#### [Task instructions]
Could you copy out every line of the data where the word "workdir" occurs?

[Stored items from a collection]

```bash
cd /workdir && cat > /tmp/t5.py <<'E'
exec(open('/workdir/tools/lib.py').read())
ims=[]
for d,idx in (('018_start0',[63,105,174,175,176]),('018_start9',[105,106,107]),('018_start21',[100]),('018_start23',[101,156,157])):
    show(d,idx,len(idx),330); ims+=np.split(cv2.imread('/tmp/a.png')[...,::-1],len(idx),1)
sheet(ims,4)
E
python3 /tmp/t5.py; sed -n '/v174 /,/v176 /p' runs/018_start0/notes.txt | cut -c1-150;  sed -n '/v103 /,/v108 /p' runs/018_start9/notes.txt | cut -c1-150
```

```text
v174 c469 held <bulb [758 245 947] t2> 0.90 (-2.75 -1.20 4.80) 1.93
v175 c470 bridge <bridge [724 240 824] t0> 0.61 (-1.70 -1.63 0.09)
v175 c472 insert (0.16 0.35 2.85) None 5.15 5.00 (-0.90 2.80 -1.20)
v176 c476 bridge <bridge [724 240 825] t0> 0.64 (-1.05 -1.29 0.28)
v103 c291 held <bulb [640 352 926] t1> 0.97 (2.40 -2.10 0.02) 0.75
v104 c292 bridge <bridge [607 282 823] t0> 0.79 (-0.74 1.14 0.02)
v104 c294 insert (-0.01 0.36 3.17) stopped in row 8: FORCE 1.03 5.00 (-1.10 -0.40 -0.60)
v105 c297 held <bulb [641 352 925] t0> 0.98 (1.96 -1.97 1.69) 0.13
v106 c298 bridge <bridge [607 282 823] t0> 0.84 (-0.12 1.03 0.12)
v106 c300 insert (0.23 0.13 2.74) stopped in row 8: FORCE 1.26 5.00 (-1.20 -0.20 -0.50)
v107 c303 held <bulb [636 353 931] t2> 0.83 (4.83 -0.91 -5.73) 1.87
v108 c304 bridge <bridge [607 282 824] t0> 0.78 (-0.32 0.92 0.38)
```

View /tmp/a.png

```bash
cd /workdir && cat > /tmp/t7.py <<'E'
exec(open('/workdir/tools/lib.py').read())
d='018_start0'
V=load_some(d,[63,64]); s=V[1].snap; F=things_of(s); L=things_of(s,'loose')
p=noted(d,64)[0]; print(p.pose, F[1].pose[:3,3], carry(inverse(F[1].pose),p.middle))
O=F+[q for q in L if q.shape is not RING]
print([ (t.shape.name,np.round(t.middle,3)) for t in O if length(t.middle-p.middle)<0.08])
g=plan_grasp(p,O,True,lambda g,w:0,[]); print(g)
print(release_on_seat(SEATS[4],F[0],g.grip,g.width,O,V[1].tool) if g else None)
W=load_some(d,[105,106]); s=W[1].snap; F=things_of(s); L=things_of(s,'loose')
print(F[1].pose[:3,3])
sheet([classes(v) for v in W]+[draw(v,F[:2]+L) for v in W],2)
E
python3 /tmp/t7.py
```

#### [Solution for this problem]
cd /workdir && cat > /tmp/t5.py <<'E'
exec(open('/workdir/tools/lib.py').read())
cd /workdir && cat > /tmp/t7.py <<'E'
exec(open('/workdir/tools/lib.py').read())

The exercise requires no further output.